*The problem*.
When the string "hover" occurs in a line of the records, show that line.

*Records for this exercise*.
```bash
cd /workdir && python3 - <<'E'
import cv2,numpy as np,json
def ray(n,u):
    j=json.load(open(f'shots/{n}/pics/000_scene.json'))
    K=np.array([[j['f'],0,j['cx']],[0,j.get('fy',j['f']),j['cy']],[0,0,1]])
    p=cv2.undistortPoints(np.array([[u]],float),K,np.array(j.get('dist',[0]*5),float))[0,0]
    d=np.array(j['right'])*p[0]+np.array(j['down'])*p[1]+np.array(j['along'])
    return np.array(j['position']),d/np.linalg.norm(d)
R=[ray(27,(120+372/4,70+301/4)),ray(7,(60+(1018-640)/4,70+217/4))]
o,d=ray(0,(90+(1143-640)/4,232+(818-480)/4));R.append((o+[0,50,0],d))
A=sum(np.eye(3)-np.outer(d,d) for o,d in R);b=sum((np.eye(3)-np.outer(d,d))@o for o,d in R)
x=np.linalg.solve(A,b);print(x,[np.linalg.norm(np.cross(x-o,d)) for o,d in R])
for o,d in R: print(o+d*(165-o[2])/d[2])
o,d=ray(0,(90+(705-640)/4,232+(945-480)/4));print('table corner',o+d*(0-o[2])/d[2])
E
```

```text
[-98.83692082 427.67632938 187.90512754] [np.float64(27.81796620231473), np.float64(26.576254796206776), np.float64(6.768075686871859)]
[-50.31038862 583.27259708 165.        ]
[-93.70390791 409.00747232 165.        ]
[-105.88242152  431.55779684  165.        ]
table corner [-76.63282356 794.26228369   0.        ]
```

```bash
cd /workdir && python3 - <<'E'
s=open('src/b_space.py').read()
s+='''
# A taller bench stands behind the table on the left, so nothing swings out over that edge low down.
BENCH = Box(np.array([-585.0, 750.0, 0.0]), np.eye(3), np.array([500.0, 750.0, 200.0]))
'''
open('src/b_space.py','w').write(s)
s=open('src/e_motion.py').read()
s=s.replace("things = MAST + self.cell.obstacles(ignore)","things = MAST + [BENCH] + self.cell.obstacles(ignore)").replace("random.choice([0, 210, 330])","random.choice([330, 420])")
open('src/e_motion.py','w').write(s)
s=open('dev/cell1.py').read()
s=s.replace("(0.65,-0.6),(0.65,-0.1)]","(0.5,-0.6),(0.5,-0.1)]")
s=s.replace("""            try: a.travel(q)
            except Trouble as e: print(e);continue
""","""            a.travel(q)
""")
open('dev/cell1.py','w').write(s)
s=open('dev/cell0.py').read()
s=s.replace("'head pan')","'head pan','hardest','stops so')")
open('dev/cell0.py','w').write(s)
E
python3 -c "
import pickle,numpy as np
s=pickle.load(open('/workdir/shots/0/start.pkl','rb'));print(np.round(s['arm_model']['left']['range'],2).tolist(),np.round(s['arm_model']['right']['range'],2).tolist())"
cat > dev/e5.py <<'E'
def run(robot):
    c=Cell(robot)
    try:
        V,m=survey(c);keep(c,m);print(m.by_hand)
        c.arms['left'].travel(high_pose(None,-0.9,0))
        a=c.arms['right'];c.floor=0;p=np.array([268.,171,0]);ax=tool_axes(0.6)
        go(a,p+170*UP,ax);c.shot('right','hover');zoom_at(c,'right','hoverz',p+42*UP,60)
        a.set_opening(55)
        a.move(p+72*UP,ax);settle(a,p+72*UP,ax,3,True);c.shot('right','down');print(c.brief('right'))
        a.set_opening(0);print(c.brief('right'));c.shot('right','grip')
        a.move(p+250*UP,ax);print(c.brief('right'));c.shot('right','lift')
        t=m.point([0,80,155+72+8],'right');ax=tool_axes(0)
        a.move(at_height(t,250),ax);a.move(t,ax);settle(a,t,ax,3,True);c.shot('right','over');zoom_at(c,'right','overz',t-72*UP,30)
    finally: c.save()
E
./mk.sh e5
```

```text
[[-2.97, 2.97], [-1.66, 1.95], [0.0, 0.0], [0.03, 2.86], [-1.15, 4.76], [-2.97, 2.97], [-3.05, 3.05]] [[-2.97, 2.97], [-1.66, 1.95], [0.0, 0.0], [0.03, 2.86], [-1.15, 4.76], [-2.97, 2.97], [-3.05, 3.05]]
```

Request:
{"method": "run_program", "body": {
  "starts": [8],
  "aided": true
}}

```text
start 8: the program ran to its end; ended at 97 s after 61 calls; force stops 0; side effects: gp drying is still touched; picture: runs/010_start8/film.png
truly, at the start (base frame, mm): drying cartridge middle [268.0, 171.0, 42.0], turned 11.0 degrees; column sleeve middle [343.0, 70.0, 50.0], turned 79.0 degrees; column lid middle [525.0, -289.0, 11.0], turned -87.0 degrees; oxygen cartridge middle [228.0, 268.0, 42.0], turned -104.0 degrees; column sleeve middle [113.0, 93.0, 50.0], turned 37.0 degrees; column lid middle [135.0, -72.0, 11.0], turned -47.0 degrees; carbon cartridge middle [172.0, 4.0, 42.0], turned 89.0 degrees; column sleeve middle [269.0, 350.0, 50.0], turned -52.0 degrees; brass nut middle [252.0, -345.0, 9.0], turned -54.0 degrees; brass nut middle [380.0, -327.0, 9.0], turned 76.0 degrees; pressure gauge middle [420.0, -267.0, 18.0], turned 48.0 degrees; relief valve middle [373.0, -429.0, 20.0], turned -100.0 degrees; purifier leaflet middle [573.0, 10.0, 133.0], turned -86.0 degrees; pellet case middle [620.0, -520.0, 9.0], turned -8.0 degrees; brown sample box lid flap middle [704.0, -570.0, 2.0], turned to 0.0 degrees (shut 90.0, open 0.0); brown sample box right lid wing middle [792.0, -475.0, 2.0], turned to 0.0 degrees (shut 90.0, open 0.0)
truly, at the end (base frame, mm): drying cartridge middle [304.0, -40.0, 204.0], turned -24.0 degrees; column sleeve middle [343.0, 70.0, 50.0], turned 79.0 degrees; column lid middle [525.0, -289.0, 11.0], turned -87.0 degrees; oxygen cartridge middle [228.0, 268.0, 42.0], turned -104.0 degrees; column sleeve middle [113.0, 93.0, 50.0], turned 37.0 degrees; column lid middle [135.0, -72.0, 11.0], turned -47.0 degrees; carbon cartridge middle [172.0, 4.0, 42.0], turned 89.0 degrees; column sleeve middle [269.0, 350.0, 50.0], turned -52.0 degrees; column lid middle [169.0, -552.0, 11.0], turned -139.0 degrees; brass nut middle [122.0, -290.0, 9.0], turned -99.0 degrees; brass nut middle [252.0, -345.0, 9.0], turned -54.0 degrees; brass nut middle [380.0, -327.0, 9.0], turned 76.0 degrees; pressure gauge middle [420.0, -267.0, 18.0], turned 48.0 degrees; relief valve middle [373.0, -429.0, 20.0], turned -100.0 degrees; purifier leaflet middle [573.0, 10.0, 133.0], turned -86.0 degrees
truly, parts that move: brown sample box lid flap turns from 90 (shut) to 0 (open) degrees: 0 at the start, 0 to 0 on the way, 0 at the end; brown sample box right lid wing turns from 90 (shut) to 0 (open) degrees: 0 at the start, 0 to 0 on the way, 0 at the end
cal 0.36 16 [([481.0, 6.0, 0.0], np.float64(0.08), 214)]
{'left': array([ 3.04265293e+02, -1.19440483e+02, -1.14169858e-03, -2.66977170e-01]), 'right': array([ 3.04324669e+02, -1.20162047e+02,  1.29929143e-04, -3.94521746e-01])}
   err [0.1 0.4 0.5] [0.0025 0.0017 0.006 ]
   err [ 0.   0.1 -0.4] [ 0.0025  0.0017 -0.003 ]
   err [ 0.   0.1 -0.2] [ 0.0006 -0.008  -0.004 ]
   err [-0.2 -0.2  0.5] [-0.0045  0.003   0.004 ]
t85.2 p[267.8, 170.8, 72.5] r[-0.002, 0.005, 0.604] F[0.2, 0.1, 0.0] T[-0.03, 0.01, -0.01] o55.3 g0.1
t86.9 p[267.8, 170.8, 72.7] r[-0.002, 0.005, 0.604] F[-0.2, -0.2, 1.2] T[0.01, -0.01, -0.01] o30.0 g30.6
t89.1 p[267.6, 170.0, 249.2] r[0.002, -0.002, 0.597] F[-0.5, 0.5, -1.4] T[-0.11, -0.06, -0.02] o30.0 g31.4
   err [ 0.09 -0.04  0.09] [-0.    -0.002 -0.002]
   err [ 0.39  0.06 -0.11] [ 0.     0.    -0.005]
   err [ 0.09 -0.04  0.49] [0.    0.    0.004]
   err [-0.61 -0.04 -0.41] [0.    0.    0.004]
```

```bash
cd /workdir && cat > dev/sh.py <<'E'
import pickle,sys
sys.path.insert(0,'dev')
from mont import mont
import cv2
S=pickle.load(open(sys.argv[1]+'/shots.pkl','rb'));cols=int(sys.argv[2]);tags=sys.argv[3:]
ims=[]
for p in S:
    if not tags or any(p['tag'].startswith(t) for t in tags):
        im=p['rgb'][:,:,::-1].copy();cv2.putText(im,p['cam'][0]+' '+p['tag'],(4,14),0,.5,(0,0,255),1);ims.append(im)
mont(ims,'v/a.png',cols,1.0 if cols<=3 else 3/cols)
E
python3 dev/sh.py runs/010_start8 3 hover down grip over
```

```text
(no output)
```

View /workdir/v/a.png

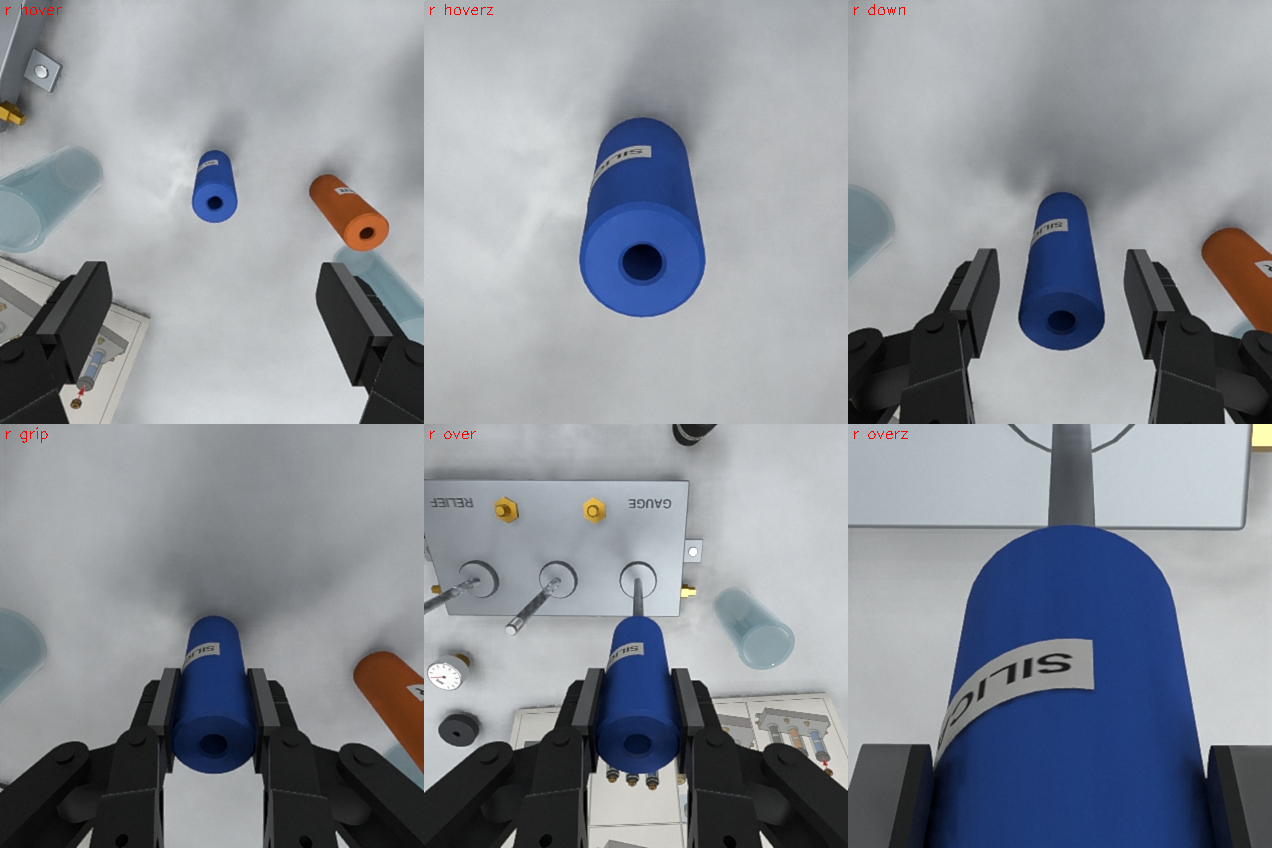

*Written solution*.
        go(a,p+170*UP,ax);c.shot('right','hover');zoom_at(c,'right','hoverz',p+42*UP,60)
python3 dev/sh.py runs/010_start8 3 hover down grip over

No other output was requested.